You may say that nothing of significance ever happened in a graveyard. But I say unto you that humankind’s greatest discovery occurred not when the atom was split nor when we learned to harness and channel the power of electricity. Neither did it take place in a school or laboratory. But our greatest discovery occurred when a few women went to a graveyard looking to anoint the dead body of a good man only to discover a living Lord with a glorified body. The greatest battle that humankind ever fought was not at Waterloo, Gettysburg, or Hiroshima. The greatest of all battles was fought in a lonely graveyard when Jesus Christ took on death, hell, and the grave, and came forth with the keys in his hand. Jesus Christ went to hell and done enough damage there that I don’t have to go there if I don’t want to.

The Good News that I announce to you is that Jesus won! He is the victor, the winner henceforth, and the champion forevermore. He is Kings of Kings, and he is Lords of lords, and he is the Great I Am, and he in the Risen One.

The greatest pronouncement that was ever made came not from the United Nations, the Oval Office, or the Kremlin. But came, rather, from a graveyard when the angel of the Lord spoke to a few women and said, “Fear not ye: for I know that ye seek Jesus, which was crucified. He is not here: for he is risen, as he said. Come, see the place where the Lord lay. And go quickly, and tell his disciples that he is risen from the dead; and, behold, he goeth before you into Galilee; there shall ye see him: lo, I have told you.”
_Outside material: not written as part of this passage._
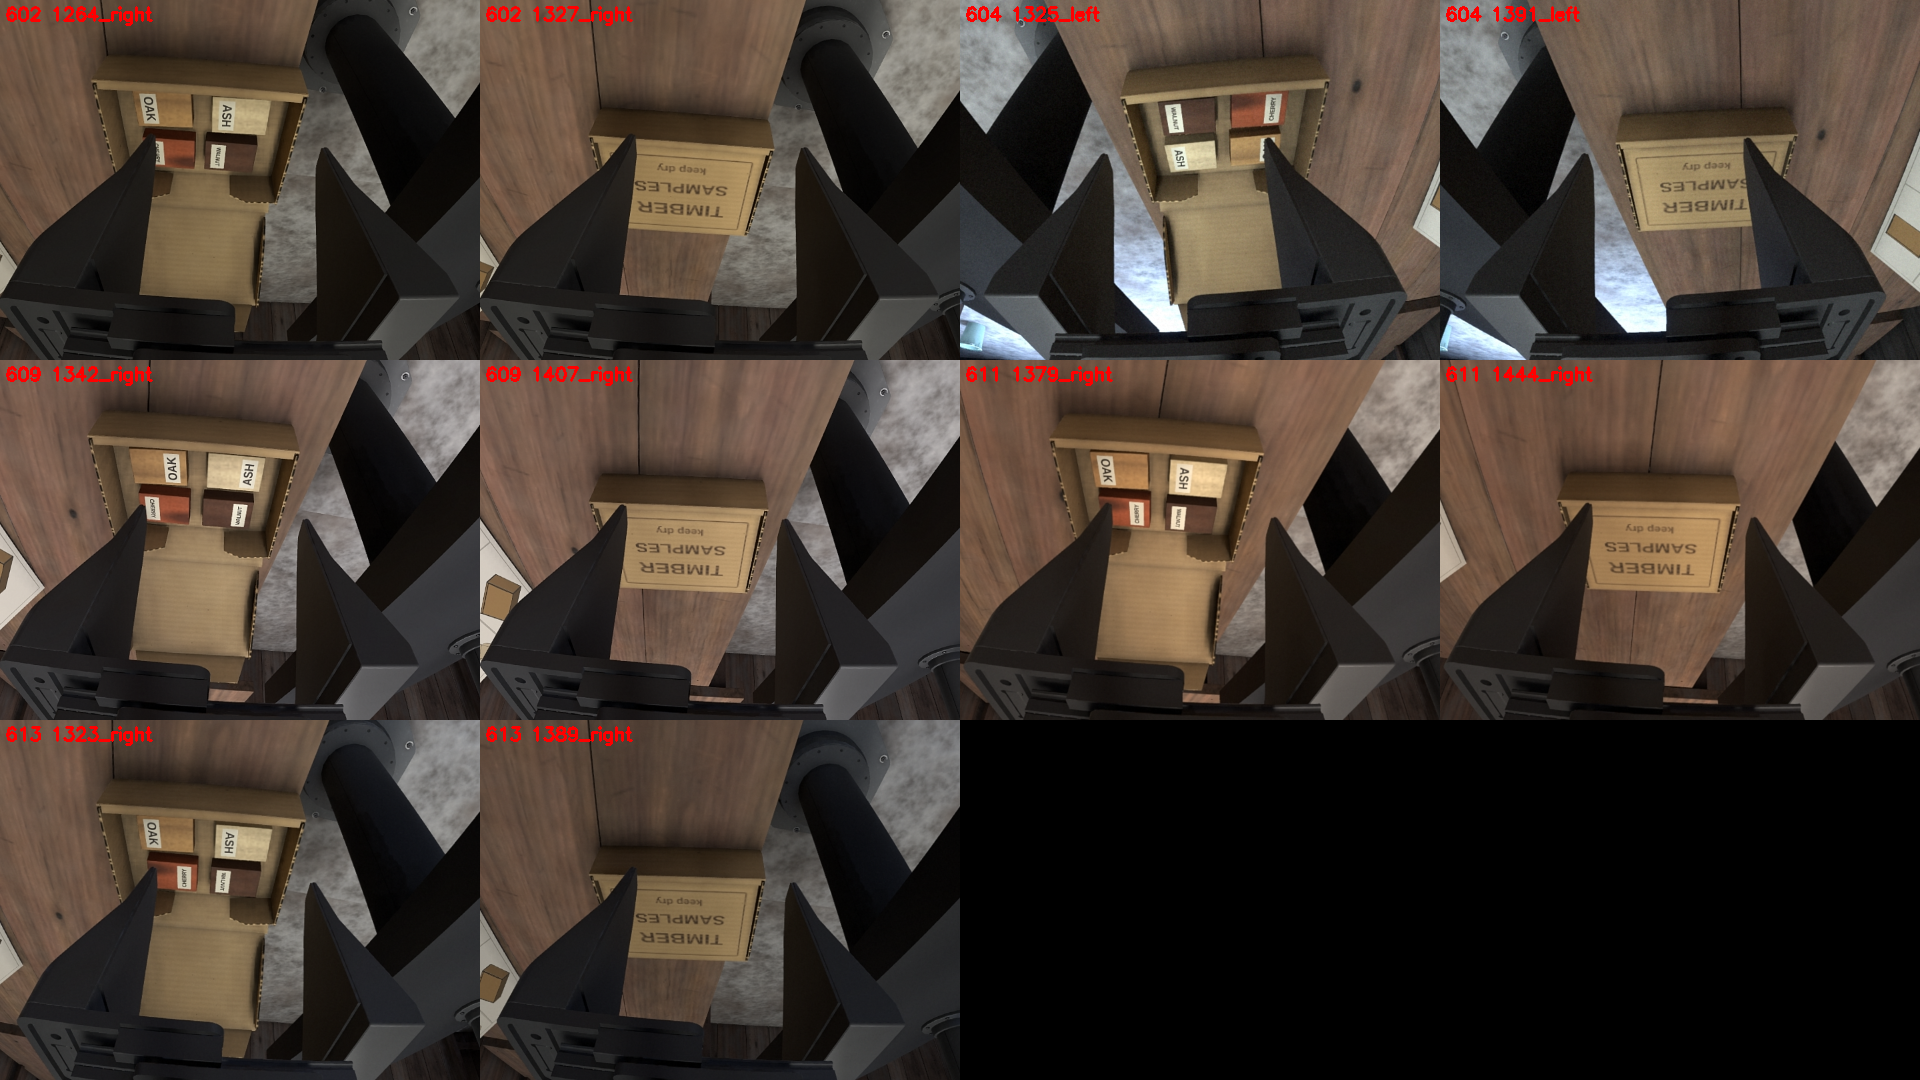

So then it was not only in the deed of the cross but also in all that came out of a graveyard that first Easter morning that shows once again that (1 Cor 1:27-28) “But God hath chosen the foolish things of the world to confound the wise; and God hath chosen the weak things of the world to confound the things which are mighty; And base things of the world, and things which are despised, hath God chosen, yea, and things which are not, to bring to nought things that are:”

And so from a lonely graveyard comes a message that still gladdens the hearts of people everywhere who hear it.

C O yes He’s risen here today, He’s no longer where He lay,
He has risen for I feel him in my soul,
When His work on earth had ended, on to glory he Ascended
He has risen for I feel Him in my soul.